Общий юмористический тон записей в «Журнале путешествия» иногда, в особенности в бытовых зарисовках, дополняется у Волошина социально-критическими, сатирическими оттенками. В этом смысле показателен подробно описанный Волошиным эпизод встречи в Риме с соотечественником, который обрушил на путешественников лавину сплетен самого сомнительного толка из различных бульварных и националистических изданий. Несколько лет спустя Волошин сумеет обобщить опыт подобных заграничных общений: «…русские, которых встречаем теперь в Европе, необразованные и дикие, они не ценят европейской старины, не любят старых камней, не умеют слиться с иными формами жизни, не проникают ни в душу, ни в быт Европы, в оценку исторических явлений вносят поверхностные критерии политического мгновения <…>» [1033] .
1033
Волошин М. Русская живопись в 1908 г. «Союз» и «Новое общество» // Русь. 1908. № 64, 5/18 марта.

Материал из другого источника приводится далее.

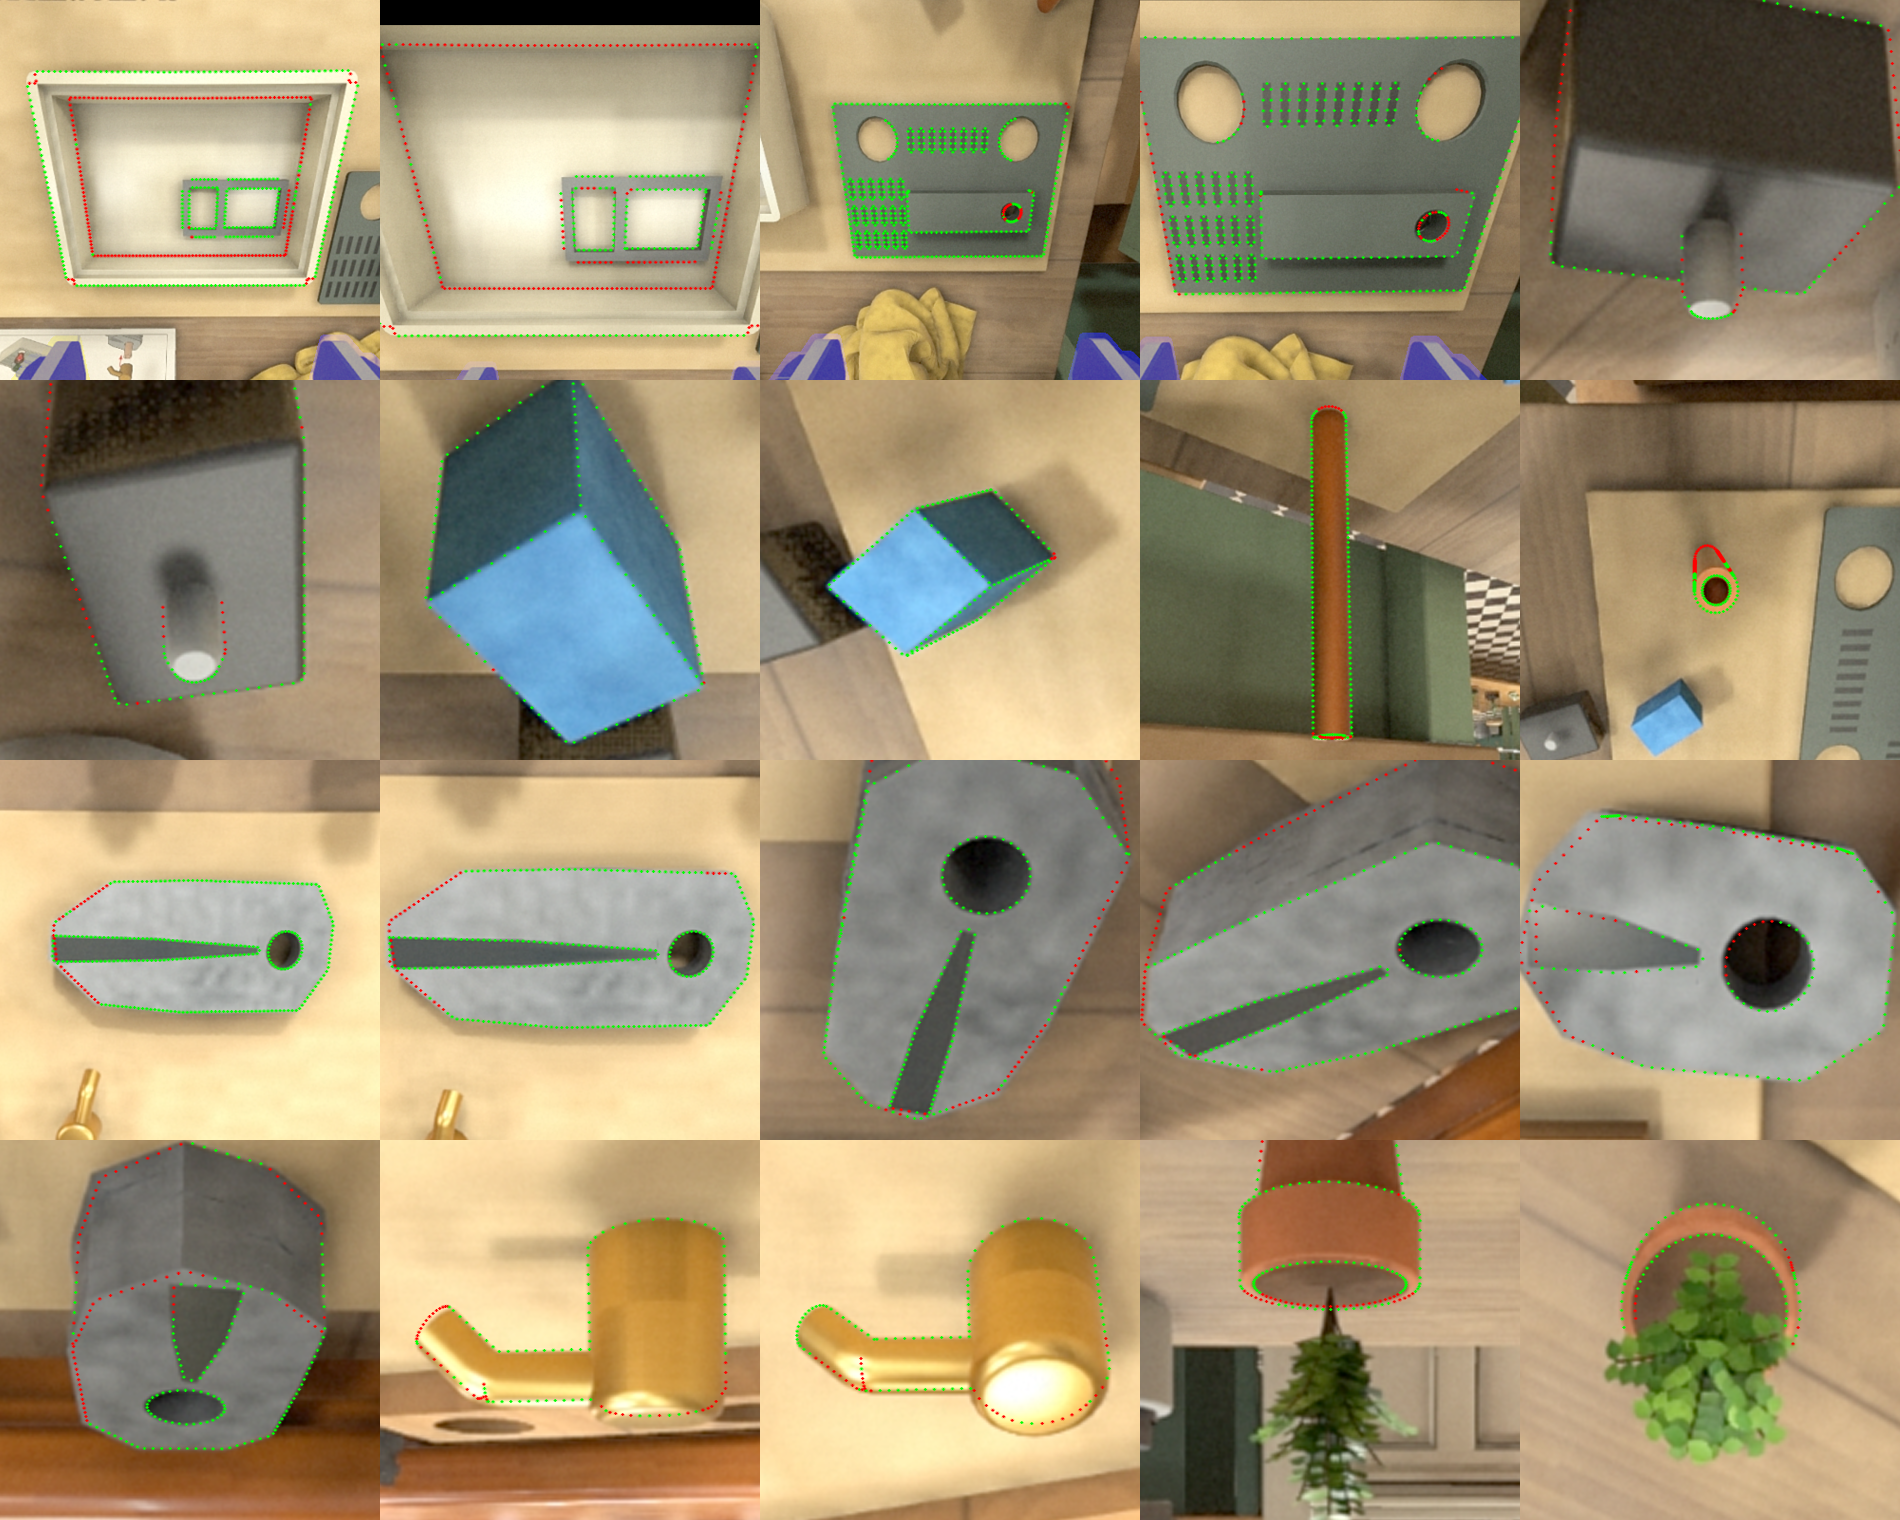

Искусство итальянского Возрождения, как можно судить по записям Волошина, в целом не вызвало у него глубокого душевного отклика; в ряде случаев он даже прямо говорит о своем разочаровании или почтительно указывает на чисто «историческое» значение тех или иных увенчанных славой произведений. Напротив, древнеримская, помпейская живопись стала для него откровением и дала импульс для размышлений о судьбах и перспективах эволюции искусства: «Она более близка мне, чем христианская живопись Возрождения. Там, где она должна быть декоративной, она остается все-таки очень простой и реальной. <…> В античной живописи поражает та простота отношений ко всем проявлениям и отправлениям человеческой жизни, которая совершенно чужда нам» [1034] . Впоследствии переоценка художественных достижений итальянского Возрождения, под знаком которых формировалось все европейское искусство нового времени, получила у Волошина дальнейшее развитие. Уже в первой своей большой теоретической статье «Скелет живописи» (1904) он говорит о правомерности иных путей художественного освоения действительности и, в частности, подчеркивает важность тех уроков, которые может дать современному художнику классическая японская живопись. В позднейшем автобиографическом очерке «О самом себе» (1930) Волошин утверждает: «…в истории европейской живописи в эпоху Ренессанса произошел горестный сдвиг и искажения линии нормального развития живописи. Точнее, этот сдвиг произошел не во времена Ренессанса, а в эпоху, непосредственно за ним последовавшую» [1035] .
1034
Максимилиан Волошин. Из литературного наследия. Вып. 1. С. 288.
1035
Воспоминания о Максимилиане Волошине. С. 44.